A MONARCH in an electric wheelchair wearing a Burger King cardboard crown. The Wars of the Roses fought with pikes and pepper spray, swords and perspex riot shields. Bodies dumped in a wheelie bin, royal ladies in Doc Martens.
The arrestingly hybrid style of The Tragedy of Richard III, which opened at the Lyric on Wednesday night, is hardly the first time a production of a Shakespeare tragedy has swapped or traded lavish costumes and exaggerated courtliness for gritty modernism and urban argot, but it’s triumphant confirmation that the Bard’s eternal themes can be given added zest and relevance when yanked from their castellated comfort zone.
Michael Patrick takes the lead role of the savagely ambitious would-be king, embittered and enraged in equal measure by his disability, traditionally manifested in the malignant cliché of withered arm, hunchback and ostentatious limp, but here represented simply by Patrick’s wheelchair. It’s a much more common and altogether less melodramatic symbol of disability, but its very familiarity allows us to see better the emotional carnage behind the physical facade. It’s an opening that Patrick grabs with both hands, particularly in the final scene.
To describe the set as spare would be to seriously underplay its eyebrow-raising simplicity. A roughly painted plywood tower with deliberately visible supports and wheels; a large set of wooden of steps. And that’s it. Oh, apart from a blink-and-you-miss-it, rapidly-deflated bouncy castle in the opening scene.

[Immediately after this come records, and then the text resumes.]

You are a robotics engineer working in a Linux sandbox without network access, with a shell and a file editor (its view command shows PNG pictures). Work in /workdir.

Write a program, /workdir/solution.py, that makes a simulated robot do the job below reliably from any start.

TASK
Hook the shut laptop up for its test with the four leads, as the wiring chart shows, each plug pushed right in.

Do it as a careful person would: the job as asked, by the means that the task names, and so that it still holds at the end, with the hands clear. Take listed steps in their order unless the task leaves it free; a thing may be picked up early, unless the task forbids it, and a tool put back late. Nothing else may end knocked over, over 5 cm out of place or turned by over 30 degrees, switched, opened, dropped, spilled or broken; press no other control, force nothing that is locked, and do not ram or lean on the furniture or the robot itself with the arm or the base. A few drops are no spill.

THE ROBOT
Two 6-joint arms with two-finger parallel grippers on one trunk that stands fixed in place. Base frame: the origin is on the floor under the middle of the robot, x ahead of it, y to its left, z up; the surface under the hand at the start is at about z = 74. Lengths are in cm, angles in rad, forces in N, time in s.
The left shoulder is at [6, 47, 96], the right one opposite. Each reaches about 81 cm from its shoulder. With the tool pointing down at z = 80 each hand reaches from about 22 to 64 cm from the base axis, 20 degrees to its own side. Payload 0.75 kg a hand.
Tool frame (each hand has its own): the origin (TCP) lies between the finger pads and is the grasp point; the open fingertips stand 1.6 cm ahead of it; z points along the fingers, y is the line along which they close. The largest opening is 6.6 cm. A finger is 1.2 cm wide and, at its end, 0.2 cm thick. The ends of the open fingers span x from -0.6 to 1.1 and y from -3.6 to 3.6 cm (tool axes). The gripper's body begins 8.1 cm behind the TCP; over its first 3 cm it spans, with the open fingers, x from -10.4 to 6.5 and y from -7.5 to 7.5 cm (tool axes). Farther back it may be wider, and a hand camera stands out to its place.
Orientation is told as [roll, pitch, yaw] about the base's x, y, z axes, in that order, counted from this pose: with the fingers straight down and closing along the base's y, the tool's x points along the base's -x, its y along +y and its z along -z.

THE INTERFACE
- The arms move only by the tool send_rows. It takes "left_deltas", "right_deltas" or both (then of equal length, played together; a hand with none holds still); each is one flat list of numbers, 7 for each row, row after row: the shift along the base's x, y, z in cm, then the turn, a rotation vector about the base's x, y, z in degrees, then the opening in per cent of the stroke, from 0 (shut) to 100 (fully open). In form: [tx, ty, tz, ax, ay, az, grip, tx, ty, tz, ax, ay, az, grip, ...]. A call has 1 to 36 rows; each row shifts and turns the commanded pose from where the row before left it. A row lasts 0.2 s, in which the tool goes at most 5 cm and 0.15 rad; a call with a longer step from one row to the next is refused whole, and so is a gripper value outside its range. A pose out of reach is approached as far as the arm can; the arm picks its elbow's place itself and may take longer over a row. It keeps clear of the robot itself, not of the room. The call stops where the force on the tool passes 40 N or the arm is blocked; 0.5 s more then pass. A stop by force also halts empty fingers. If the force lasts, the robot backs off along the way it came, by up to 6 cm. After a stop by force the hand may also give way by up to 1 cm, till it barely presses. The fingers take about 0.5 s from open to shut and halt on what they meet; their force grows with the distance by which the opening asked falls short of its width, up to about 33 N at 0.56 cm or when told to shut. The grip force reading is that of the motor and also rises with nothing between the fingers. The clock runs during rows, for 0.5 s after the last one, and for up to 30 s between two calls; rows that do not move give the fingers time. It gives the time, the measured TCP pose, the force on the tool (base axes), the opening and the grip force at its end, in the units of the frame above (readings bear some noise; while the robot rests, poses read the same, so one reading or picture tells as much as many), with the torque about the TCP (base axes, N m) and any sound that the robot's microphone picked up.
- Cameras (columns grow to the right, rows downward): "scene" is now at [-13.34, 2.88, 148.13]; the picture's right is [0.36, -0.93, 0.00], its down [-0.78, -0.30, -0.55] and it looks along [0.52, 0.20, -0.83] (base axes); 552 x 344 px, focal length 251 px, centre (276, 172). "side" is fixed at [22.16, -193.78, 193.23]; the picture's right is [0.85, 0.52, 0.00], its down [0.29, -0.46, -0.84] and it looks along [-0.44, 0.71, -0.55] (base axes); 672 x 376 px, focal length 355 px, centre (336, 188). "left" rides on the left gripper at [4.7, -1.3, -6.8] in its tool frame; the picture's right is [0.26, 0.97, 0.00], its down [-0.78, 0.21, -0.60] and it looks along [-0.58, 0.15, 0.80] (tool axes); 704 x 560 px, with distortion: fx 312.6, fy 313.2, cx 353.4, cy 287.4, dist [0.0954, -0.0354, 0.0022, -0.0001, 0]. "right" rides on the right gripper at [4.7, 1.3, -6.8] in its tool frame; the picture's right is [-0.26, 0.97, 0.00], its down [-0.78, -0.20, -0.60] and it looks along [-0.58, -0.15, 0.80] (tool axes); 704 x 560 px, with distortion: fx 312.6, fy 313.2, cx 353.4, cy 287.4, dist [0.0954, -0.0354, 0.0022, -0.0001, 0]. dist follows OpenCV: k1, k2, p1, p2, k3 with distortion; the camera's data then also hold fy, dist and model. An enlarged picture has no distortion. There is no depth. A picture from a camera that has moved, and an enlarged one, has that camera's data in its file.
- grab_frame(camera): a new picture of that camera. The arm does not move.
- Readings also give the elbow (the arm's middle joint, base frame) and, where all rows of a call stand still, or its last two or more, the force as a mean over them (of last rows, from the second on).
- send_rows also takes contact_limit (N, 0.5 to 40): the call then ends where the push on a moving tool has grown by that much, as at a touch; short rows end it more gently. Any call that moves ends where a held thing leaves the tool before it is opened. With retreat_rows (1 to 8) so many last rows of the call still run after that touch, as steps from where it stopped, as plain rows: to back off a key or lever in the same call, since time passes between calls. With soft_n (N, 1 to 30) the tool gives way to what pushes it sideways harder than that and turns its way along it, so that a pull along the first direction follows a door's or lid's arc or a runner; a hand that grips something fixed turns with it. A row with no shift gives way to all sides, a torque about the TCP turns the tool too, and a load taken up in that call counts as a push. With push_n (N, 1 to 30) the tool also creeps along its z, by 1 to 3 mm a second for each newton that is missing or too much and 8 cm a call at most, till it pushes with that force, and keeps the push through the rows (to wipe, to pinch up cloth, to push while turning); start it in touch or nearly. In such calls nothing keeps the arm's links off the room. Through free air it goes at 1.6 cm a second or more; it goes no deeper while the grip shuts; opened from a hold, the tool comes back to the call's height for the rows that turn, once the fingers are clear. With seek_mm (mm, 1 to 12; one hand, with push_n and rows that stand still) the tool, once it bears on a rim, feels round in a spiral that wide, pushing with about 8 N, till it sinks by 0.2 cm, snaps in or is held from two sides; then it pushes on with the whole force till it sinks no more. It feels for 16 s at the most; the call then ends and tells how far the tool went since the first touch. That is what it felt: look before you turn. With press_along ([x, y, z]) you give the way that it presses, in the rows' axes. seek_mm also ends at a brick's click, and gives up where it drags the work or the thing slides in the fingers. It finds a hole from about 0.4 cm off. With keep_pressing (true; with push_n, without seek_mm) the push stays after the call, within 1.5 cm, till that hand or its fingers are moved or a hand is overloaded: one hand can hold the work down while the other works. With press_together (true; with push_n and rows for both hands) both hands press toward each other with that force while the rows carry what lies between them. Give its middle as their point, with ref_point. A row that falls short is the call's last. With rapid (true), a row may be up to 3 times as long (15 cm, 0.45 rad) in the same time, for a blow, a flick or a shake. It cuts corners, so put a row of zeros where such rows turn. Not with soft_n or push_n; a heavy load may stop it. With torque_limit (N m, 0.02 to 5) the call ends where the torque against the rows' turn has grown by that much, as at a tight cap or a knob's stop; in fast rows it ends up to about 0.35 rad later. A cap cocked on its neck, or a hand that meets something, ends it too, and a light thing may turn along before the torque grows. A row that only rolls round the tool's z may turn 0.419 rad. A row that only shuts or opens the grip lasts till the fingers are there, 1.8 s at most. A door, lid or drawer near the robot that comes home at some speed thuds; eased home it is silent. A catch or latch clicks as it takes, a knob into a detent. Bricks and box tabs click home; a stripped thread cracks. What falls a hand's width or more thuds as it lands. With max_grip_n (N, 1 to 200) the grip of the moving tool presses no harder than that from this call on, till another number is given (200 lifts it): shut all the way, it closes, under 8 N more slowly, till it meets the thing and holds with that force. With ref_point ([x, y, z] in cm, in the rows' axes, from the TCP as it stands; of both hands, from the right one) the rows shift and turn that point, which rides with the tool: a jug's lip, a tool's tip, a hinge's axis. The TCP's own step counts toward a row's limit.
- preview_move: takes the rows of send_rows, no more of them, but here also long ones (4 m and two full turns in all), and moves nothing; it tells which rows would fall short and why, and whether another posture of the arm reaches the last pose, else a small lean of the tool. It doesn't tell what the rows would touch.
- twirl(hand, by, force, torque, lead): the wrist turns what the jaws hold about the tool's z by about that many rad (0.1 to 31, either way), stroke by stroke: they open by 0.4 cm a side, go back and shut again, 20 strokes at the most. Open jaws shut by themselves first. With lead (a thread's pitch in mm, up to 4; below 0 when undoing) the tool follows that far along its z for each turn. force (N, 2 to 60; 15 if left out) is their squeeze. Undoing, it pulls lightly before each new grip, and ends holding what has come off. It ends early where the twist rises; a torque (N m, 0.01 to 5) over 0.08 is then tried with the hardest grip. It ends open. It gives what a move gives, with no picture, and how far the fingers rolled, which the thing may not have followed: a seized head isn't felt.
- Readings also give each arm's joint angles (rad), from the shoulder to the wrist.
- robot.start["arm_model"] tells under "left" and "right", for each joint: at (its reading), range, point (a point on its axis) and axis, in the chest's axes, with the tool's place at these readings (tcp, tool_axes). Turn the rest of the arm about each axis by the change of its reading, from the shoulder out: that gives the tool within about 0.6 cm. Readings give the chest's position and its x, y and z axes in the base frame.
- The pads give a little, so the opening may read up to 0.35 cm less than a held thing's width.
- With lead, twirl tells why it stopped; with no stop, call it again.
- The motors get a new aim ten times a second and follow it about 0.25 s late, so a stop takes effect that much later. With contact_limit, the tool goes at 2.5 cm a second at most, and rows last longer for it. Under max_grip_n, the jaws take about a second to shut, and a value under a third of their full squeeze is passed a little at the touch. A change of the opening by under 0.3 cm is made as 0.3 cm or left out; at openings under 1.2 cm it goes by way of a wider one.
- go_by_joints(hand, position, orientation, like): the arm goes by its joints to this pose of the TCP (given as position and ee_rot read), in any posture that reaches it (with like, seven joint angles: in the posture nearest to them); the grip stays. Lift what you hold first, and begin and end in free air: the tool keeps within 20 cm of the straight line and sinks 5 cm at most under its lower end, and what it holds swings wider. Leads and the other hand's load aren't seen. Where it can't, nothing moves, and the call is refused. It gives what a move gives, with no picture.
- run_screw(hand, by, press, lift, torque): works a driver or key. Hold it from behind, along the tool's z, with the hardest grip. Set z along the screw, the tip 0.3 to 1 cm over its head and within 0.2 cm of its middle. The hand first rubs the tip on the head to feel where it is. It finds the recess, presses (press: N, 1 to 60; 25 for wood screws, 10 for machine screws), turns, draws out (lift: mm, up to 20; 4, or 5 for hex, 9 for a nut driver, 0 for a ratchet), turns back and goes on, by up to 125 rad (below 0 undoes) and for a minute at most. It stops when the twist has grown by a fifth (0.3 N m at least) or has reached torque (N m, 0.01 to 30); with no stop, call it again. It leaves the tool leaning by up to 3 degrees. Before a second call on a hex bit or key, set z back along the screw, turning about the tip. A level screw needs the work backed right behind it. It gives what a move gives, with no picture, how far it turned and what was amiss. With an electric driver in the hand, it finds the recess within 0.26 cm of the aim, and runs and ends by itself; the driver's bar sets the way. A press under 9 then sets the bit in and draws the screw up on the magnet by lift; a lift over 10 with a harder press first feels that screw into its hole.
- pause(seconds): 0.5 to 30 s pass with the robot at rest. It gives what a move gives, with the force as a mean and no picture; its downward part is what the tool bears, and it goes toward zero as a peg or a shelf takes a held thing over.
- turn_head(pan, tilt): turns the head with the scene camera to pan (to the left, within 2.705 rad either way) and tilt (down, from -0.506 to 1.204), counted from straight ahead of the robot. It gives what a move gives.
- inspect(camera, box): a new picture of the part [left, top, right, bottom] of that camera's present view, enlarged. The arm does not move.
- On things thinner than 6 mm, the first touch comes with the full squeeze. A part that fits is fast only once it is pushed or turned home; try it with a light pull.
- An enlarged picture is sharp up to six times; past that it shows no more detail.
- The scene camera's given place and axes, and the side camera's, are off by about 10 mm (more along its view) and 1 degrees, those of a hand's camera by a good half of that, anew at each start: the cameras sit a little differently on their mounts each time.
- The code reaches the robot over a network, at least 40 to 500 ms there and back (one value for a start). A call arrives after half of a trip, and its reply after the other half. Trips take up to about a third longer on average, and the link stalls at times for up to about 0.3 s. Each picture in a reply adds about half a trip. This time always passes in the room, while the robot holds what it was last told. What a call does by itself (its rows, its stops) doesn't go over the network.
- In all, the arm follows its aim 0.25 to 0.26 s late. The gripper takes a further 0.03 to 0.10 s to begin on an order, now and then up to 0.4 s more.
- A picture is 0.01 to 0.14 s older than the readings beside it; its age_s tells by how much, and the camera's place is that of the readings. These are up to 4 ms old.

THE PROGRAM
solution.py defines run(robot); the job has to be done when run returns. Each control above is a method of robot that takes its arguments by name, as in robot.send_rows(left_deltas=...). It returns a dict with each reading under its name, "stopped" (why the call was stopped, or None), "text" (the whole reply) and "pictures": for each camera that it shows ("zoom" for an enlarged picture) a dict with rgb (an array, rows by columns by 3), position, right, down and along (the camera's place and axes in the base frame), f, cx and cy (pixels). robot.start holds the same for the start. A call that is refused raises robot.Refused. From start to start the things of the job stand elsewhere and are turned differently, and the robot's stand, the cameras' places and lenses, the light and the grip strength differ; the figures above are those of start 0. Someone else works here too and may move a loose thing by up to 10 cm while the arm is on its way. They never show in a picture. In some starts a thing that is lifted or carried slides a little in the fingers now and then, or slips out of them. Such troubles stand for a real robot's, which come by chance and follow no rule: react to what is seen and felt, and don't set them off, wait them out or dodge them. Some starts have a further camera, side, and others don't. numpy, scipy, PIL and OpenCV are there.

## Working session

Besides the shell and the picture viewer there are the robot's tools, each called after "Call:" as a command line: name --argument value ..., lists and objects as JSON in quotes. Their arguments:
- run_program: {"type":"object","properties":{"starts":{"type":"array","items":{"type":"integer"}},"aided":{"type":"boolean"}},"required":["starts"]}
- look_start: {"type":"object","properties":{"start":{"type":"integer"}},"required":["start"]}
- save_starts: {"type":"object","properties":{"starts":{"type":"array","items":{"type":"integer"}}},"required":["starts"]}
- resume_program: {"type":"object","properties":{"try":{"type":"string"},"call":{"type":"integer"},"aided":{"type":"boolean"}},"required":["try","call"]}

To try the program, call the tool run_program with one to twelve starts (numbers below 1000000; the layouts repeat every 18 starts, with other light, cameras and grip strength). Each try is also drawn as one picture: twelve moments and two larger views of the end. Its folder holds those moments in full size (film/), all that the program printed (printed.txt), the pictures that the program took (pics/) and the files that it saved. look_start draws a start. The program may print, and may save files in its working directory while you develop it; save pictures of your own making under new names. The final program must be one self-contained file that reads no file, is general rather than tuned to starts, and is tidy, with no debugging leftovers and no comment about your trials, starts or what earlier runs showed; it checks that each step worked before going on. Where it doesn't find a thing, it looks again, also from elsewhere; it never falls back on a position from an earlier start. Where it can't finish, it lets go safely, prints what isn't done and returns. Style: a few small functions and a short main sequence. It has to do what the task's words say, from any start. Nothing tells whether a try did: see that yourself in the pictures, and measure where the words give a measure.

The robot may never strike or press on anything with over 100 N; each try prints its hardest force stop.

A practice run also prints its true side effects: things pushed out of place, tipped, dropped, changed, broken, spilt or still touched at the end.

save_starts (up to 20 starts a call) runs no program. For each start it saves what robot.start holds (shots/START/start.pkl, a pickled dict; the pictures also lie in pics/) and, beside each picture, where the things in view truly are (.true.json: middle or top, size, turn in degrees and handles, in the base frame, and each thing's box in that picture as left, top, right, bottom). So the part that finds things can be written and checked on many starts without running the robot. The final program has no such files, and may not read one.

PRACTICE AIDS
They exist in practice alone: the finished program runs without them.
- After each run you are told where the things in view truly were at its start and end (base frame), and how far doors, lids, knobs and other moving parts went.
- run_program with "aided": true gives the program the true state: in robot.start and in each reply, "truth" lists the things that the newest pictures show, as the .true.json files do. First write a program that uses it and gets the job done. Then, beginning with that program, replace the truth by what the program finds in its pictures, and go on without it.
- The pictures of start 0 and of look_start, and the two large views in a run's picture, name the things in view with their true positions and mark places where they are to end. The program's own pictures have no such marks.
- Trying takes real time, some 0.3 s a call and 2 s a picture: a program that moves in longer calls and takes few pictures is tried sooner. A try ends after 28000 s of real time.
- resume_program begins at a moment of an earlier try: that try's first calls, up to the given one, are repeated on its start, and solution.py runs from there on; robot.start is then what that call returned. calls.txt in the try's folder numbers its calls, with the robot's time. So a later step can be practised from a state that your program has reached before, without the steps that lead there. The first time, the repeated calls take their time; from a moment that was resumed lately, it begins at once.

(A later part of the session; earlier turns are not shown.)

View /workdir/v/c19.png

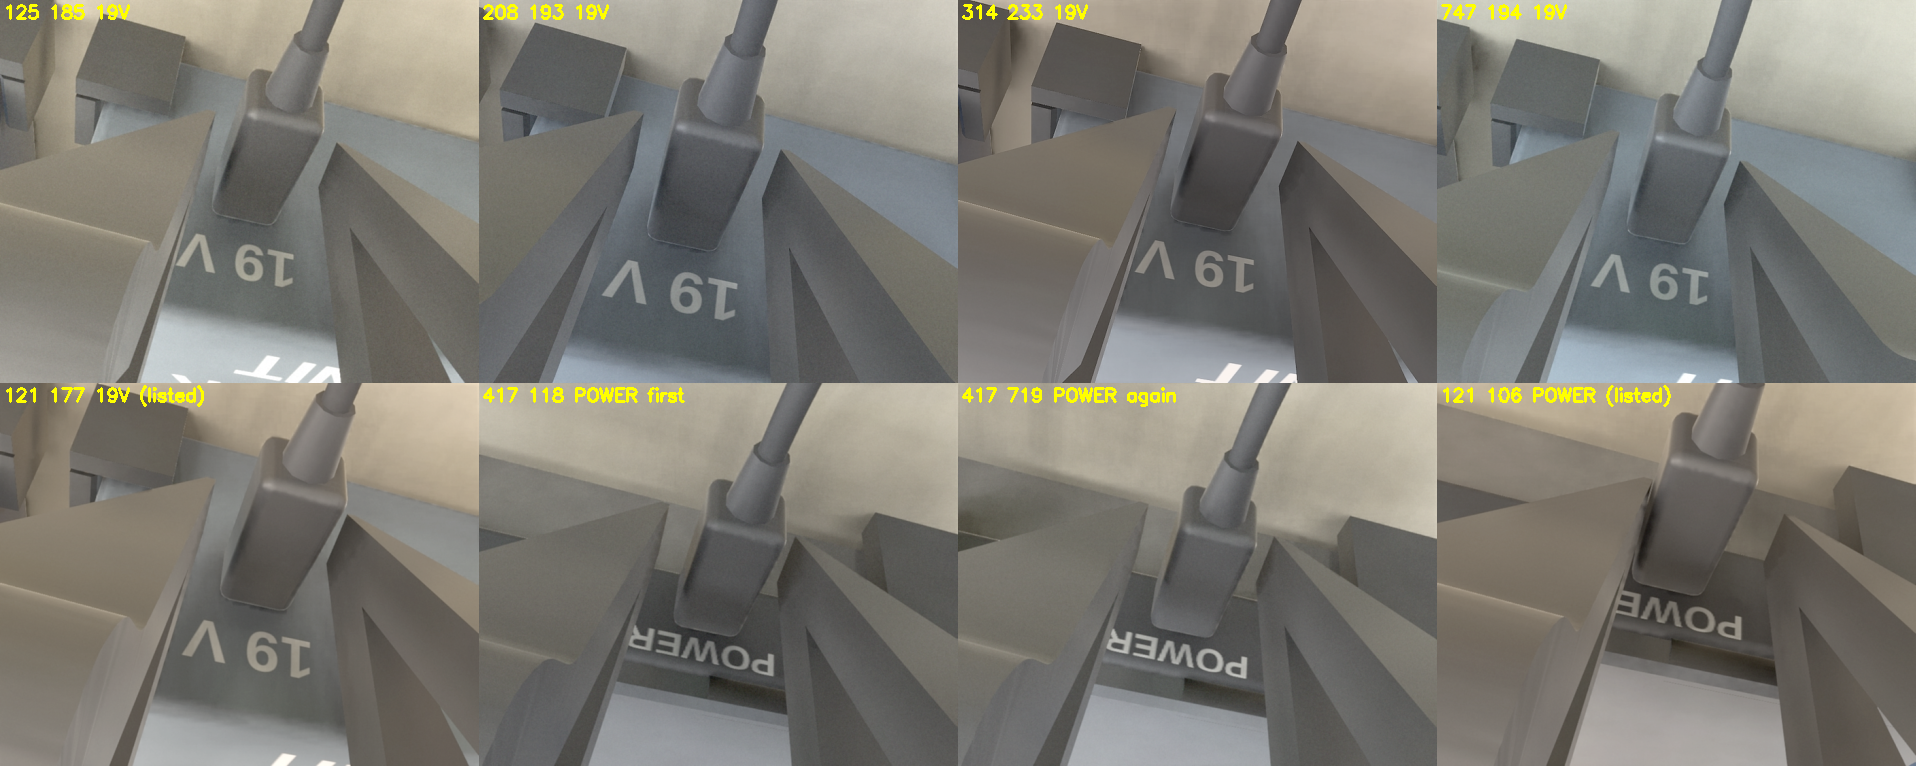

While the tower simply looms hulkingly over the action, blocking light and allowing it in according to mood, the steps are a theatrical Swiss Army knife: Now a seat, now a bed, now a table, now a gallows – now even... a set of steps. Around these, the players rolled out Shakespeare’s brutal and poignant family drama, perhaps slowly and a touch uncertainly at first, but building in confidence and pace until they dragged us by the scruff with them into the middle of the climactic and magnificently stylised battle scene.
The ensemble delivers a deeply satisfying mélange of drama, comedy and tragedy as around Richard the plotting and counter-plotting of the York and Lancaster camps play out – at times traditionally formal, at times camply pantomimic, but always engaging.
Special mentions to Paula Clarke as the sign-language serial killer Tyrrell, who veers dizzyingly between low comedy and dark menace to keep us constantly off balance; Ciaran O’Brien, who grabs us by the lapels with his Clarence – an ever-intriguing portmanteau of Will o’ the Wisp and manacled, pitiful victim; and Charlotte McCurry, who manages the not inconsiderable task of investing one woman with a bewildering range of characteristics on a spectrum which arcs from strong-minded to vulnerable. (Declaration: Charlotte’s my niece. But did I tell you she’s wonderful?)
Director Oisín Kearney has taken a technically difficult work and laid it out in an accessible, entertaining and affecting form, managing at the same to platform disabled players and themes without a trace of tokenism. The sense of drama and doom is built carefully and skilfully, crescendoing thrillingly with the considerable aid of an ambitious reliance on fairly heavy percussion, which proved in the end an adept choice.
A standing ovation and a double curtain call from a packed theatre was the Belfast verdict on this sumptuous order of Burger King Richard.